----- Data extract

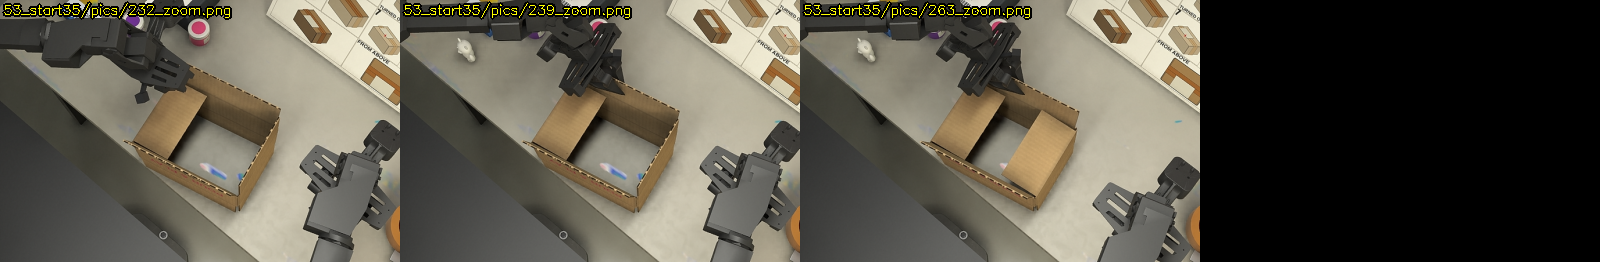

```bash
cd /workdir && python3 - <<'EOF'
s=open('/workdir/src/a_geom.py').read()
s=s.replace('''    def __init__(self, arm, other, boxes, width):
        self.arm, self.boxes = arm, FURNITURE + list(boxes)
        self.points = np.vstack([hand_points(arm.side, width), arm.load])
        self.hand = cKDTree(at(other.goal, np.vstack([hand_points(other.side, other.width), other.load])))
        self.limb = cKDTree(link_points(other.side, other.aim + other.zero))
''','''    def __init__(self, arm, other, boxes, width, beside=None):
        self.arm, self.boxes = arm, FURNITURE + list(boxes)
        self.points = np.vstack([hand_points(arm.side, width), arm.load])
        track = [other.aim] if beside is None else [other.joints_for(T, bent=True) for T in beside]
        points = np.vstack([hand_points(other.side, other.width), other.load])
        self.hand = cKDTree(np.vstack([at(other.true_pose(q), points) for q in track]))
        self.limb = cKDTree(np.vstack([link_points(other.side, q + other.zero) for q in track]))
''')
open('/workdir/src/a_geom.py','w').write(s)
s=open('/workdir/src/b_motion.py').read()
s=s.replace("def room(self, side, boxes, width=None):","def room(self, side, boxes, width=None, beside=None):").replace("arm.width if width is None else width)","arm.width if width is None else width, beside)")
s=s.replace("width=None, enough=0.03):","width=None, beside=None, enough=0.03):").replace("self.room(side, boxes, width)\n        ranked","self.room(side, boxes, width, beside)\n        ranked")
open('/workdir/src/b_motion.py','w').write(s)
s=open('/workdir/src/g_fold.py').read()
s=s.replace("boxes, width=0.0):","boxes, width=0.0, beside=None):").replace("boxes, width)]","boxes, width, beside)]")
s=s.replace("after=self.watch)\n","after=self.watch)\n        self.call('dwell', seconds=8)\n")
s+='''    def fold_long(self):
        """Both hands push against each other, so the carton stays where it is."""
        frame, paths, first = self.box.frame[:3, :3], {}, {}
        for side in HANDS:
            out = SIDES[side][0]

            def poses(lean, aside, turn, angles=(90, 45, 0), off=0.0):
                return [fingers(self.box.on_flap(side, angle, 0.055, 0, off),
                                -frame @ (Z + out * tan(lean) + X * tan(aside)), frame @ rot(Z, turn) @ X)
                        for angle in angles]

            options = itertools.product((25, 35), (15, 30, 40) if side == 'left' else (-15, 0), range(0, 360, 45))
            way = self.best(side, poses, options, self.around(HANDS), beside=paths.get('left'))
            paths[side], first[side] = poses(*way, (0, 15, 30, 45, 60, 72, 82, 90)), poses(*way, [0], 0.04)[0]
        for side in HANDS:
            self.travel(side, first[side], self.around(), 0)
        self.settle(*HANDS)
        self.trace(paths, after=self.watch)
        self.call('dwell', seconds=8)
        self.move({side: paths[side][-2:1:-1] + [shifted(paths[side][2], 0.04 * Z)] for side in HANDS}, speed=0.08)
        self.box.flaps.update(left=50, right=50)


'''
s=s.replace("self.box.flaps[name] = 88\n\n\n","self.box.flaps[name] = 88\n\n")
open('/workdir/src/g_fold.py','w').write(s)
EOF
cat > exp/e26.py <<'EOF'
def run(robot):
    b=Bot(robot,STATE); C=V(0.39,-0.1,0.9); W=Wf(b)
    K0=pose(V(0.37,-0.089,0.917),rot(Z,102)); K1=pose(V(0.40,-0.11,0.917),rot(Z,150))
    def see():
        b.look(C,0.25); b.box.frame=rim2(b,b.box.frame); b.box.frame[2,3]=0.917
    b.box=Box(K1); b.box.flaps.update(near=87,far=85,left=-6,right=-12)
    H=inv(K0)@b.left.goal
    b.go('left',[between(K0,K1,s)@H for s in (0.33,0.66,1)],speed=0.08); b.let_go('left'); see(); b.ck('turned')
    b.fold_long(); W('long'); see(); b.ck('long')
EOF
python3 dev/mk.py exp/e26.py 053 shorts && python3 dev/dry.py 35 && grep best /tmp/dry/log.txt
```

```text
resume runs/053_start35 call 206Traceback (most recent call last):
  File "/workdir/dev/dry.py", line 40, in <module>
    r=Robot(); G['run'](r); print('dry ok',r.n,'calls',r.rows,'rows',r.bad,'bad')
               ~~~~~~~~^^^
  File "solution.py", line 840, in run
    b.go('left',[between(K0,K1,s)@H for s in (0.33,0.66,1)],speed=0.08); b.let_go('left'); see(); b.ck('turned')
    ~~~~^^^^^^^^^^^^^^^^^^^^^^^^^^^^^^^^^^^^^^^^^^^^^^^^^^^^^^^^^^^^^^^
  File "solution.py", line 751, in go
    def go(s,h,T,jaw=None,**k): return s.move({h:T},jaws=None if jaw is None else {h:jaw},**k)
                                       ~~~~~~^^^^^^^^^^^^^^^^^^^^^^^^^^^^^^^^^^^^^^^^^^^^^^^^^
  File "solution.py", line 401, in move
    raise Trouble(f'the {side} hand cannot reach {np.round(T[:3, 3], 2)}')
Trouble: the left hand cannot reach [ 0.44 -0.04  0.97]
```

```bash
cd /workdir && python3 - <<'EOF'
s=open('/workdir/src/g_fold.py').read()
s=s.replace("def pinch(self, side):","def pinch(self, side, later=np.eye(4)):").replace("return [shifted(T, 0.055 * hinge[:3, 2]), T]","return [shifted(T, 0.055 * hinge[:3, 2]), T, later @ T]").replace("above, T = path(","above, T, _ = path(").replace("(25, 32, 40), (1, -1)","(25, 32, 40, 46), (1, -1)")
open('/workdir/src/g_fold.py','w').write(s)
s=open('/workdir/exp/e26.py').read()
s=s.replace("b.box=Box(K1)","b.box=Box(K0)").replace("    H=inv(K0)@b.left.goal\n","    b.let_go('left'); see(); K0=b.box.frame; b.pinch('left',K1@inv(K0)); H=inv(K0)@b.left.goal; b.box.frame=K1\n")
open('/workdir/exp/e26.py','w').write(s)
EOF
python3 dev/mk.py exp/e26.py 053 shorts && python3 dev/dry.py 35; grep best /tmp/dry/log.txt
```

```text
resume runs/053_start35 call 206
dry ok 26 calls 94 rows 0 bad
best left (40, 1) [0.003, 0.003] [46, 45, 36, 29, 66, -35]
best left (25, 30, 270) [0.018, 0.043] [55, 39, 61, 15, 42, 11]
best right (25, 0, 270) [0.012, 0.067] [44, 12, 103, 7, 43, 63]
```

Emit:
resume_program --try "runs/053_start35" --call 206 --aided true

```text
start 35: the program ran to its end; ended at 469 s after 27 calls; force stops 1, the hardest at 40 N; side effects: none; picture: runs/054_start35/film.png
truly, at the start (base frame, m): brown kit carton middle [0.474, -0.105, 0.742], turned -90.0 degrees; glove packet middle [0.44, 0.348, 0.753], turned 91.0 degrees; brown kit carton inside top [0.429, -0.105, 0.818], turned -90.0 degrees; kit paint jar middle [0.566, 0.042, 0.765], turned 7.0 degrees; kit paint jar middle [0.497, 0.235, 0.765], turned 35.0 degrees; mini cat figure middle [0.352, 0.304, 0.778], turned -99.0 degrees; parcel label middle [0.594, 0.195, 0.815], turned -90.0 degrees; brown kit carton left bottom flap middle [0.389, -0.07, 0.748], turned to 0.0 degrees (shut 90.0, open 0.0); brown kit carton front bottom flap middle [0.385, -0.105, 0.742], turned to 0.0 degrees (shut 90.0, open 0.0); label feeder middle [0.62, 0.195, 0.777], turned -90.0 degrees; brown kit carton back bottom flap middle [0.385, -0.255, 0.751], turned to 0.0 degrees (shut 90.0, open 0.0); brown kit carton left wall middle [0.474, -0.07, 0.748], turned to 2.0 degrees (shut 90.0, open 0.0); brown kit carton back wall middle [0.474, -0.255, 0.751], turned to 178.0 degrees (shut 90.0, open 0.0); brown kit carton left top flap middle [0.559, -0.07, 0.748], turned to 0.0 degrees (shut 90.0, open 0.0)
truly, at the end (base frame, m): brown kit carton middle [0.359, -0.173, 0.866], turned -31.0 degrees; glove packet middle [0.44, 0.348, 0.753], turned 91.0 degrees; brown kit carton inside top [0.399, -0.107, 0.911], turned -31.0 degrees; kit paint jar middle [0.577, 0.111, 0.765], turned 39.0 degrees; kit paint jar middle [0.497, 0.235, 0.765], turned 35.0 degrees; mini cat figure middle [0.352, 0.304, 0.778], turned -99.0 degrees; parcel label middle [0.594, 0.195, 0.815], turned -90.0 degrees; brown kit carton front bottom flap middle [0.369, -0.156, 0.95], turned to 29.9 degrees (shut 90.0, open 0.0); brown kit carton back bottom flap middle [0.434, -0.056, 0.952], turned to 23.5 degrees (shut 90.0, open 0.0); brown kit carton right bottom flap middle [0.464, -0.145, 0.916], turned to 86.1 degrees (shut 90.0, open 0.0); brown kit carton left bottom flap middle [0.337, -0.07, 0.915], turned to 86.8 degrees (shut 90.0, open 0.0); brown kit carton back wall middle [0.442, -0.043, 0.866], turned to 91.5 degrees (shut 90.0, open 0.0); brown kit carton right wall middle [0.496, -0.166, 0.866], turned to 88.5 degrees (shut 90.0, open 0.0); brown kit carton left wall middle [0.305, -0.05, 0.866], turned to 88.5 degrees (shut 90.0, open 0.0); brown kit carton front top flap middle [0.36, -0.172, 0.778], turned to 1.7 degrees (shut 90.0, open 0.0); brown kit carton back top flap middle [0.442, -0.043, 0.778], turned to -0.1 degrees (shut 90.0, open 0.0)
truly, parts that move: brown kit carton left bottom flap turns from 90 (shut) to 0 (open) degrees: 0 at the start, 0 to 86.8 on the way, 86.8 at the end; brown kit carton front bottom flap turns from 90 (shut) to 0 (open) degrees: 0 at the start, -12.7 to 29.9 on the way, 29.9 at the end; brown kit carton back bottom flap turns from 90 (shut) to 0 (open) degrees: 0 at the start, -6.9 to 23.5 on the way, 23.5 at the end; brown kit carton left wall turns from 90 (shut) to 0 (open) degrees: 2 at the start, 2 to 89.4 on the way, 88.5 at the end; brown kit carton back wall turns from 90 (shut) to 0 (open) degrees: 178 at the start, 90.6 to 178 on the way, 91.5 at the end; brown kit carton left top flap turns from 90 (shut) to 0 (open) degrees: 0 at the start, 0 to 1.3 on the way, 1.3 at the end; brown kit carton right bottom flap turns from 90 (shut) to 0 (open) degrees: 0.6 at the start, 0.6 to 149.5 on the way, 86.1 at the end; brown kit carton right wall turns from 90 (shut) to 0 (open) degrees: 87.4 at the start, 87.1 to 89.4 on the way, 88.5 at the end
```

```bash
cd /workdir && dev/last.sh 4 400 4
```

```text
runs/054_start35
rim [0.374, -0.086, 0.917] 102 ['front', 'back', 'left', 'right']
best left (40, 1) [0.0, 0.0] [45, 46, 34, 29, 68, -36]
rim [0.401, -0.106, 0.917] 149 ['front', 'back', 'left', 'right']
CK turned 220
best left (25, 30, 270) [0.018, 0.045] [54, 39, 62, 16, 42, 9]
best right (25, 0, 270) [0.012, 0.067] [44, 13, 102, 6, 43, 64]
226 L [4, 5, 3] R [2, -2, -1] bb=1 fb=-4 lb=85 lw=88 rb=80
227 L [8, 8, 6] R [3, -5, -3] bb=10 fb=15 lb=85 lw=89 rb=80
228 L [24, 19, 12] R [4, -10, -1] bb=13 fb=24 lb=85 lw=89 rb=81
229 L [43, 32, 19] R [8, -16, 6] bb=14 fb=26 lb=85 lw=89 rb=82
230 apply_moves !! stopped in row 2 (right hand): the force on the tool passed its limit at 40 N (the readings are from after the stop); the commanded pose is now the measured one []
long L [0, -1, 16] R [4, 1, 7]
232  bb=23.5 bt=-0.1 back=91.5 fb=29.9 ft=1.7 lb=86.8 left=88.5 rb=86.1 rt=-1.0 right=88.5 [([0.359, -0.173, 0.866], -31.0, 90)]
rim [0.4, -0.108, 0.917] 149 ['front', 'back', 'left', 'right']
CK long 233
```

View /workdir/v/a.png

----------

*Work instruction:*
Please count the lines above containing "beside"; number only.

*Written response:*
6